In Example 5, the same cap rubber as in Example 3 was used, and a base rubber having an increased M300 by increasing the amount of sulfur to increase the crosslink density was used. This keeps the initial grip properties, and
The grip characteristics in the latter half due to abrasion were particularly improved.

In Comparative Example 2, a cap rubber having a thickness of 2 mm or more and a high grip coefficient was used. When the cap rubber was thick, the effect of the base rubber was not obtained, and the wear resistance was reduced.

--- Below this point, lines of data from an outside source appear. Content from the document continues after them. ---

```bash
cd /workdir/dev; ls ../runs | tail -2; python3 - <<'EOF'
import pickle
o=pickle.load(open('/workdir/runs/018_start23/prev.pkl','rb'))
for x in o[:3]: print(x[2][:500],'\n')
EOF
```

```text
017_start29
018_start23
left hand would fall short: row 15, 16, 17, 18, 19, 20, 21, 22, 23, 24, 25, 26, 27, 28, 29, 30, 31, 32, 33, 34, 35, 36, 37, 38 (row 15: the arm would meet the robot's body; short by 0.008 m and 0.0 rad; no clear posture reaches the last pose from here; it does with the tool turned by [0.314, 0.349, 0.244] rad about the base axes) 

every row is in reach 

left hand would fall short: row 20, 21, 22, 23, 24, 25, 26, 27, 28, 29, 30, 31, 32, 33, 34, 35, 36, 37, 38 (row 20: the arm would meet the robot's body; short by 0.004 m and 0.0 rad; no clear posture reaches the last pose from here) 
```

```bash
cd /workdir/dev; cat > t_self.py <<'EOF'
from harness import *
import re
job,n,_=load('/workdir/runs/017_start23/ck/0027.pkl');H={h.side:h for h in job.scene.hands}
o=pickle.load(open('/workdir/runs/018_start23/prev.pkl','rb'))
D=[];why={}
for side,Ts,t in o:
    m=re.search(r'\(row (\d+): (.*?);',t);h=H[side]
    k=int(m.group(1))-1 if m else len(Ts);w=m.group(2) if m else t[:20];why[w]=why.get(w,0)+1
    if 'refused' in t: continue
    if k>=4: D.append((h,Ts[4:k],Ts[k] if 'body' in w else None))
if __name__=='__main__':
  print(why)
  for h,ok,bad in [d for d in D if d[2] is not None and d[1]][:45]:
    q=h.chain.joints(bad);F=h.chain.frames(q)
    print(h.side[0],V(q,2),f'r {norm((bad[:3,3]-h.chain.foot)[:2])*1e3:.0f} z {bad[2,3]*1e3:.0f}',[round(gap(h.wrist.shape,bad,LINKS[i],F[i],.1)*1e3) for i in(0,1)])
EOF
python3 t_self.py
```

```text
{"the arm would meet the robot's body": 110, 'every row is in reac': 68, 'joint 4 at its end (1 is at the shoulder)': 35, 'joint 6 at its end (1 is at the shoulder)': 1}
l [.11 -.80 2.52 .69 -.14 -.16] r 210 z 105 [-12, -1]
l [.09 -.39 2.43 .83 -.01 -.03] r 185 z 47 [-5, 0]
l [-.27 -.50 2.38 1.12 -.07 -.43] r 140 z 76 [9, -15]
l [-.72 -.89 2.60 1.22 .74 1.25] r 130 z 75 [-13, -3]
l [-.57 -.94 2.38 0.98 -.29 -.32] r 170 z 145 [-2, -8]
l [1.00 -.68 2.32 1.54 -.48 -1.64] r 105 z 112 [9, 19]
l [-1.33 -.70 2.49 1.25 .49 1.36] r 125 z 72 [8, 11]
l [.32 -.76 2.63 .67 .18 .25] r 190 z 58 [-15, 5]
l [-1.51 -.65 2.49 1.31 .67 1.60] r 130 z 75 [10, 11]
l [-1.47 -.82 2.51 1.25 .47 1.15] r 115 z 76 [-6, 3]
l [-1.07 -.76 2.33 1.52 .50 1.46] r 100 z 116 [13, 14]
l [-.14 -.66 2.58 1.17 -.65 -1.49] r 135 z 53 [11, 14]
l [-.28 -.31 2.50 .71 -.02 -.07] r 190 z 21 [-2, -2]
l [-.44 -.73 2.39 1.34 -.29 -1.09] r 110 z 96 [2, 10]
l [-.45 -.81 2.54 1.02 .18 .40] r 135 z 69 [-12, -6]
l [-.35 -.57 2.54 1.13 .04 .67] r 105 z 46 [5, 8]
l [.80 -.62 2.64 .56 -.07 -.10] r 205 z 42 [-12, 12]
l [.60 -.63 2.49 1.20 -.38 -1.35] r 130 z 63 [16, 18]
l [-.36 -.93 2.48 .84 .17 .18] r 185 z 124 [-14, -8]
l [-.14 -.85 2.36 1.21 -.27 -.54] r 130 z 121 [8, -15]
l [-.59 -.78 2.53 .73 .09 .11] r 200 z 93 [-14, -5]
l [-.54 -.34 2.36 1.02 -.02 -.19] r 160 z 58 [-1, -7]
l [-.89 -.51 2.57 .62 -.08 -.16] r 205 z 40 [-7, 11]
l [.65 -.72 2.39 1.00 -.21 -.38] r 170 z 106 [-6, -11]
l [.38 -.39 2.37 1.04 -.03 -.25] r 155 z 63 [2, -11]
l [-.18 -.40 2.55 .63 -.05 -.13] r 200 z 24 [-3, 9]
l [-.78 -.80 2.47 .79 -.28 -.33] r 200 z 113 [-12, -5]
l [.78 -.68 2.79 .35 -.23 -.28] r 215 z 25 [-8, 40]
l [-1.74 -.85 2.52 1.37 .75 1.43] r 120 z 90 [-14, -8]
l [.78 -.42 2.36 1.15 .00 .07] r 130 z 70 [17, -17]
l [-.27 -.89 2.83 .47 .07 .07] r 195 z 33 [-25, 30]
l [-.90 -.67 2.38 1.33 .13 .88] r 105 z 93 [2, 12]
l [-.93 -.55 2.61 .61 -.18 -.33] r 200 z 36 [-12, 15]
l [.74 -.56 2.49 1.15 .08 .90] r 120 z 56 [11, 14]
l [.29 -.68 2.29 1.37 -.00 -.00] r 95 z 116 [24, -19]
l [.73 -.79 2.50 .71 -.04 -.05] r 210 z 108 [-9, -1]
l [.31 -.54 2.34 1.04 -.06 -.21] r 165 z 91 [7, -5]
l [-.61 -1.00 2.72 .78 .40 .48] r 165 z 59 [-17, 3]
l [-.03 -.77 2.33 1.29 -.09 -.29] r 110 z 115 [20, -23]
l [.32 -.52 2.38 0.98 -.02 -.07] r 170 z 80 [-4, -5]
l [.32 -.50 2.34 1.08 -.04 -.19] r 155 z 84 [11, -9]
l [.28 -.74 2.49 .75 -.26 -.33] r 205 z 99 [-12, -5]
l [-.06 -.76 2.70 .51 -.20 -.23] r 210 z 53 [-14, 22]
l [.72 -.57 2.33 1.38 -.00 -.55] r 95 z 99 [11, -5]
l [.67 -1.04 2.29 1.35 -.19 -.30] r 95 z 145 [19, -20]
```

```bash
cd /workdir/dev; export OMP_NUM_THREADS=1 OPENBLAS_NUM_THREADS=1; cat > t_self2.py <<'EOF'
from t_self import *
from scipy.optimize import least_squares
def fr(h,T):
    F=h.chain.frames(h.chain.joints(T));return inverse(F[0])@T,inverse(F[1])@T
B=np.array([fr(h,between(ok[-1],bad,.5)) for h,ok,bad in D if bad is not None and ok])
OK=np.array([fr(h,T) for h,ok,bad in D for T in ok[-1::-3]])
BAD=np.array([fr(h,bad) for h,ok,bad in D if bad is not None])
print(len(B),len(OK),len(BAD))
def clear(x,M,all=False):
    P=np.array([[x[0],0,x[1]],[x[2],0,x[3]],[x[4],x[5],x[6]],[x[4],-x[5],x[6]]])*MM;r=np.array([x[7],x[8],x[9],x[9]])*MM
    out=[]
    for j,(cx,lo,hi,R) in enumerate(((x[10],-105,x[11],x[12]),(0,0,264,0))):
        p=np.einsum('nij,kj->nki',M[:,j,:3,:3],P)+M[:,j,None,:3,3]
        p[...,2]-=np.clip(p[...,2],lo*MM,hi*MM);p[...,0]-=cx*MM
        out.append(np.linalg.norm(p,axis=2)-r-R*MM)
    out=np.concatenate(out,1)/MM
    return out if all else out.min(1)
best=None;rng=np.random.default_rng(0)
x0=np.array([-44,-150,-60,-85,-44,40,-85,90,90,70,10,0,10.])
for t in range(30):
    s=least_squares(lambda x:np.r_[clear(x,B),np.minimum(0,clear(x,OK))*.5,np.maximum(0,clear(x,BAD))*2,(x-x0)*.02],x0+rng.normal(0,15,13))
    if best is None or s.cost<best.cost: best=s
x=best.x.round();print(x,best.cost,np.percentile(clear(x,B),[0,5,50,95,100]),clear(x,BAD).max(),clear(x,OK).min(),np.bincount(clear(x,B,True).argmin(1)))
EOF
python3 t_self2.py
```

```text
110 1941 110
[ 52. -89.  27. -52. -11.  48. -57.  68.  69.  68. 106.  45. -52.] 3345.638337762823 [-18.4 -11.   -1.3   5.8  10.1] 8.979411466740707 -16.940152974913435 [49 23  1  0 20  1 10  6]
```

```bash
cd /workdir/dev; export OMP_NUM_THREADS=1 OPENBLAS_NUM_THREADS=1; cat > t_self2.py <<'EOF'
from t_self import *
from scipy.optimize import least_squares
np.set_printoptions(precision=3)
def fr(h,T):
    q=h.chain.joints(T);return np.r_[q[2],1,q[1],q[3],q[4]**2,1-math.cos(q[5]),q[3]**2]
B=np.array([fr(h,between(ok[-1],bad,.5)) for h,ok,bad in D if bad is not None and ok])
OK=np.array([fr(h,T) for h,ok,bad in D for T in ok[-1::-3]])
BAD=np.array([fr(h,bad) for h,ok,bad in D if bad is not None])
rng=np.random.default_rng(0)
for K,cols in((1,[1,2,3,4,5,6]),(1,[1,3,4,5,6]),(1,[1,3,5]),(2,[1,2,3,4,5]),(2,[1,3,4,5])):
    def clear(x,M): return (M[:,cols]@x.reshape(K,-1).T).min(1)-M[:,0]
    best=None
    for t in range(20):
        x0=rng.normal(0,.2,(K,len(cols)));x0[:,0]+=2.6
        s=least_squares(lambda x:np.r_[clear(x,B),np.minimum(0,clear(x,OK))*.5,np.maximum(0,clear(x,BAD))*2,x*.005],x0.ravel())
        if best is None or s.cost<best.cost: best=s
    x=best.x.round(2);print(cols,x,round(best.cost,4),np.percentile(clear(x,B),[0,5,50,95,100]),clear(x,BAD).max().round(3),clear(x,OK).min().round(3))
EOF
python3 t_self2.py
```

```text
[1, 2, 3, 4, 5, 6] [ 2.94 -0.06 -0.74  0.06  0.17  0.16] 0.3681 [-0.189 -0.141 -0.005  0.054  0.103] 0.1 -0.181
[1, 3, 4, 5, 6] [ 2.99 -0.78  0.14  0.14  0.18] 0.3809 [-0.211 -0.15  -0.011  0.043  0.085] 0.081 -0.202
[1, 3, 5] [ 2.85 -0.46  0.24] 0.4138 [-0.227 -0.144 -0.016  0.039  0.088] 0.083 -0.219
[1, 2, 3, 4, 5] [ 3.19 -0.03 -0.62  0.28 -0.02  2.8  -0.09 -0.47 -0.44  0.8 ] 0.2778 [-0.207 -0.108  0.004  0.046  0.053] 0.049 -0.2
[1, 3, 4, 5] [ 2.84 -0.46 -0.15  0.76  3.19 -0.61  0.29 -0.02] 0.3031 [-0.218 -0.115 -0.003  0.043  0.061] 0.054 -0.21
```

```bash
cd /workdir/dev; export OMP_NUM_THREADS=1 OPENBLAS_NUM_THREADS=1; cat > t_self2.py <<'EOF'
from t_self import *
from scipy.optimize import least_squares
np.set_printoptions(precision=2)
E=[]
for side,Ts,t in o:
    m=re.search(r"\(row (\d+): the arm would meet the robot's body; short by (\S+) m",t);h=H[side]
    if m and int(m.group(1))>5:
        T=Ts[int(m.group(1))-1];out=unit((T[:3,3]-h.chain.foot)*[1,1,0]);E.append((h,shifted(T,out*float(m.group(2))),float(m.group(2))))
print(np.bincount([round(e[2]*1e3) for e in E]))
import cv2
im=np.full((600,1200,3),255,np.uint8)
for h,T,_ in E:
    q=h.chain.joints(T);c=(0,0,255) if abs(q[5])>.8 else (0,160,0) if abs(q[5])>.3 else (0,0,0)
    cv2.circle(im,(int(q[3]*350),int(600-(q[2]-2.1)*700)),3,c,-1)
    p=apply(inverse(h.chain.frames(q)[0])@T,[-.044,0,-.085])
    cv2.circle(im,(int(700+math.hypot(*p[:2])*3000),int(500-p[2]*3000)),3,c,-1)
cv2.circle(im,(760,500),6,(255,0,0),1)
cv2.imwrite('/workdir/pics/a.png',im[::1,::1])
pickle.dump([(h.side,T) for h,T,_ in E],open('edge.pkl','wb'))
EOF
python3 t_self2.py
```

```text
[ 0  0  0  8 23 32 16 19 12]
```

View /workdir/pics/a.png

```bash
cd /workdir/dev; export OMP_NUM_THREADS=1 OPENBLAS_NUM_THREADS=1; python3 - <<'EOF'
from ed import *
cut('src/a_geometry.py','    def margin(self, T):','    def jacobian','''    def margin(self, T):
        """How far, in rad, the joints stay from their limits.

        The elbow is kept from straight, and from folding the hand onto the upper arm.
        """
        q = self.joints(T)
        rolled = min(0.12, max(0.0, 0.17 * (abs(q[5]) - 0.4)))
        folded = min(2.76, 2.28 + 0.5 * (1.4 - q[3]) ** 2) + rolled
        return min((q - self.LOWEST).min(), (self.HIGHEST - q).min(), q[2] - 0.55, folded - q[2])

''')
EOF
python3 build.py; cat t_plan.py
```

M30 of cap rubber to base rubber
In Comparative Example 3 in which the ratio of 0 exceeded 70%, the effect of improving grip characteristics and abrasion resistance was small.

[0051]

[Table 2]

[0052]

According to the present invention, it is possible to provide a pneumatic tire which improves not only the grip characteristics at the beginning of running but also the grip characteristics at the latter stage, and is particularly suitable as a racing tire having no problem of wear.

Claims (1)

[Claims] 1. A surface layer having a thickness of 0.5 to 1.5 mm,
In the tensile test, the stress of the rubber composition constituting the inner layer at 300% elongation in a tensile test is composed of two layers: a rubber composition containing 70 parts by weight or more of a filler with respect to 100 parts by weight of the rubber component. A pneumatic tire having a tread having a stress ratio of the rubber composition constituting the surface layer to 70% or less.